Tópico em 'Literatura Estrangeira' iniciado por Márcio Bicalho, 22 Abr 2008.

  1. Márcio Bicalho

    Márcio Bicalho Usuário

    [attachment=107][attachment=106]Minha filha sempre gosta de revisitar As Histórias Preferidas das Crianças Japonesas, da editora JBC, uma compilação em dois volumes de histórias japonesas tradicionais para crianças feita por Florence Sakade.

    O livro foi lançado nos EUA em 1953 e está há mais de 50 anos entre os títulos infantis mais vendidos do mundo. A edição brasileira é a única no mundo publicada com o texto em duas línguas, português e japonês. Além da escrita em kanji, optou-se também por incluir o texto em furigana, a escrita em hiragana em cima de cada kanji, para que crianças ou estudantes de japonês tenham menos dificuldades.

    Outro destaque são as ilustrações criadas especialmente para celebrar o 50º aniversário deste best-seller infantil nos EUA, em 2003. Preparadas pelo artista japonês Yoshisuke Kurosaki no primeiro volume e por Yoshio Hayashi no segundo volume, elas foram adaptadas e receberam novas cores sem perder o traço tradicional.

    Dragões, ogros e outros seres fantásticos do imaginário japonês ensinam lições de coragem, bondade e amizade em 36 histórias. As lendas são relatadas de forma simples para serem entendidas pelas crianças pequenas e com o encanto e o mistério necessários para prender a atenção dos maiores.

    Curiosamente, algumas histórias têm similares em histórias de outras regiões do mundo. É o caso de As Aventuras de Kintaro, muito parecido com a lenda indiana de Mowgli o Menino Lobo, ou O Pilão Mágico, muito parecido com a lenda finlandesa que explica porque o mar é salgado.

    Uma das histórias do primeiro volume, A Aranha Tecelã:

    [attachment=108]

    “Certa vez, um jovem camponês chamado Yosaku estava trabalhando nos campos quando viu uma cobra prestes a comer uma aranha. Yosaku sentiu pena da aranha, então correu com sua enxada em direção à cobra e a afugentou. A aranha desapareceu no mato, mas antes deu a impressão de parar por um instante e se inclinar agradecida diante do jovem camponês.

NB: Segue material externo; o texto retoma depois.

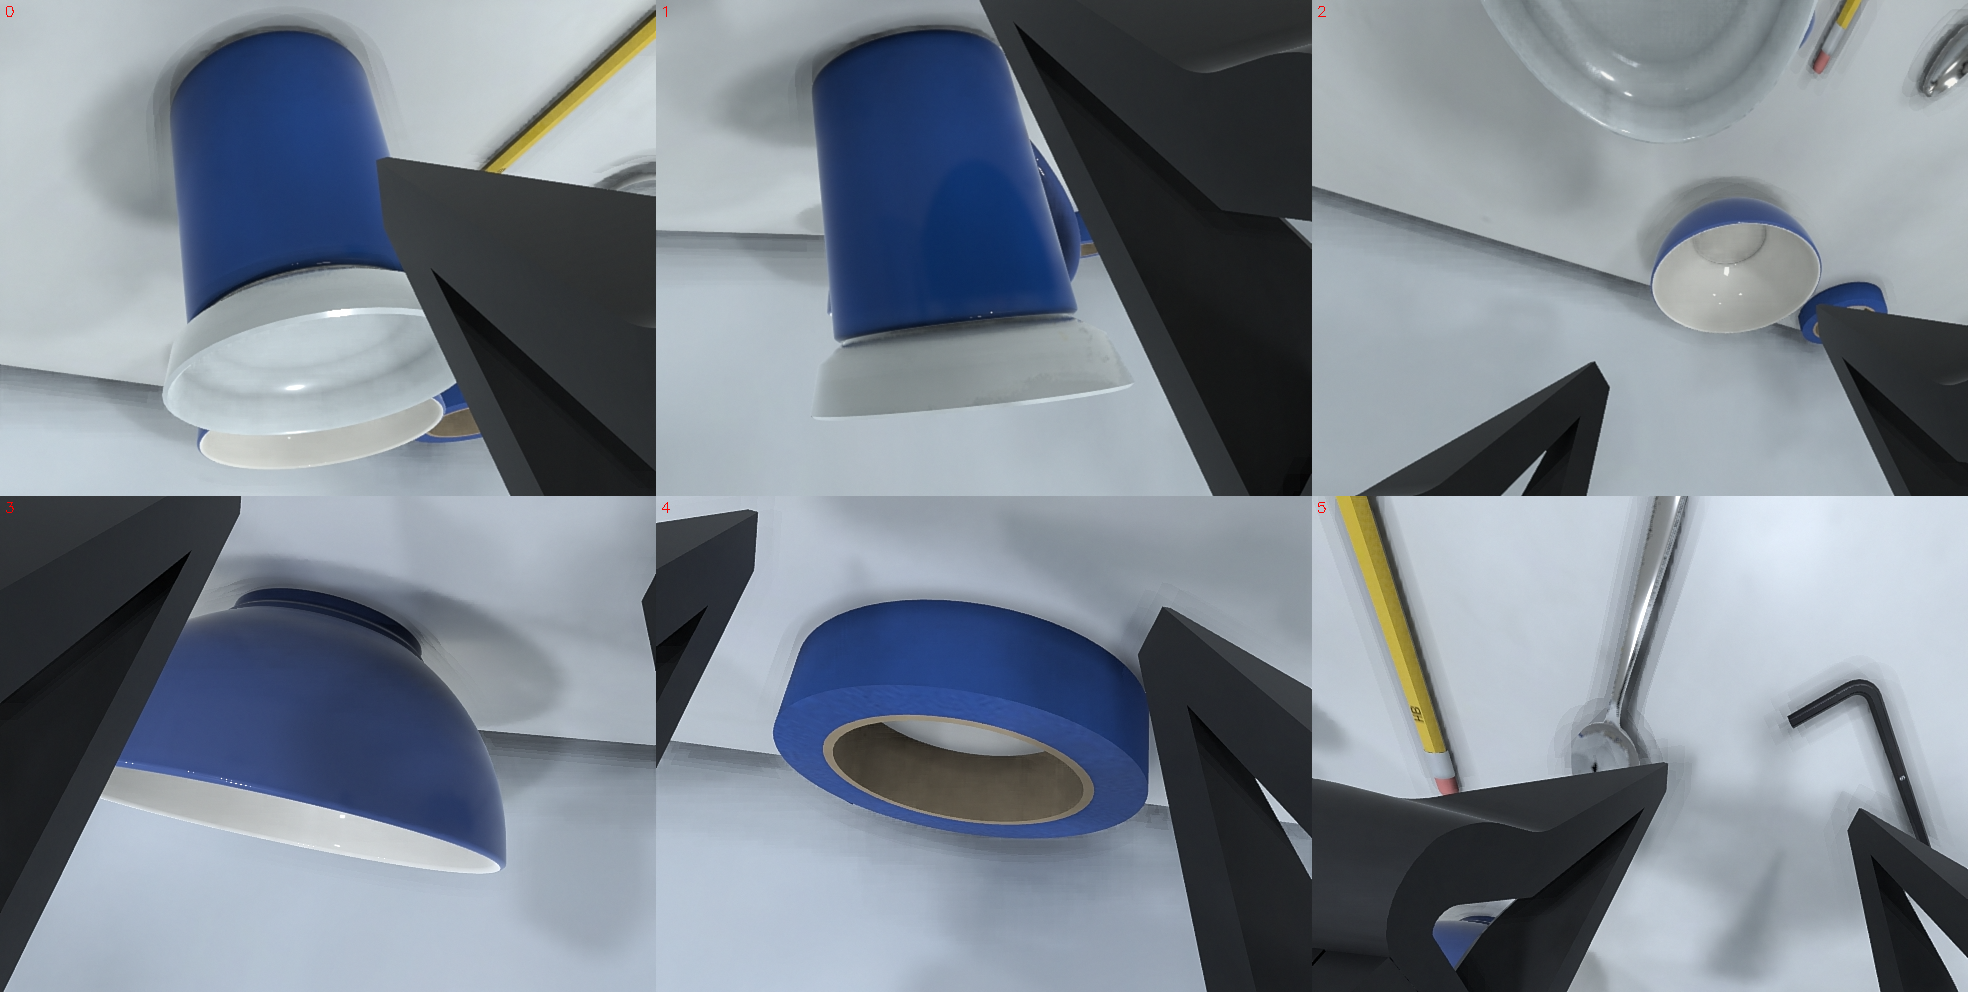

    Uma manhã, pouco tempo depois de ter salvo a aranha da cobra, Yosaku estava em sua casa quando ouviu uma voz fininha chamando do lado de fora:

    - Tio Yosaku!

    Ele abriu a porta e viu uma bela garota ali parada.

    - Ouvi dizer que você procura uma tecelã. Não gostaria de me deixar viver aqui e tecer para você? - perguntou a garota.

    Yosaku ficou muito satisfeito pois ele realmente precisava de alguém para lhe ajudar. Ele mostrou o quarto de tecelagem à garota, que começou a trabalhar com algodão no tear. No final do dia, Yosaku foi ver o que ela tinha feito e ficou muito surpreso ao notar que ela havia tecido oito longas peças de roupa, o suficiente para fazer oito quimonos. Ele nunca tinha ouvido falar de qualquer pessoa que tecesse tanto em um único dia.

    - Como conseguiu tecer tantas peças de roupa? - ele perguntou à garota.

    Mas, em vez de respondê-lo, ela disse:

    - Você não devia me perguntar isso. E jamais deve ir até o quarto de tecelagem quando eu estiver trabalhando.

    Yosaku, no entanto, ficou muito curioso. Um dia ele foi silenciosamente até o quarto de tecelagem e espiou pela janela. E o que ele viu realmente o surpreendeu! Não era a garota que estava sentada no tear, mas uma grande aranha, tecendo muito rapidamente com suas oito pernas. Para isso, ela usava sua própria teia de aranha, que saía de sua boca.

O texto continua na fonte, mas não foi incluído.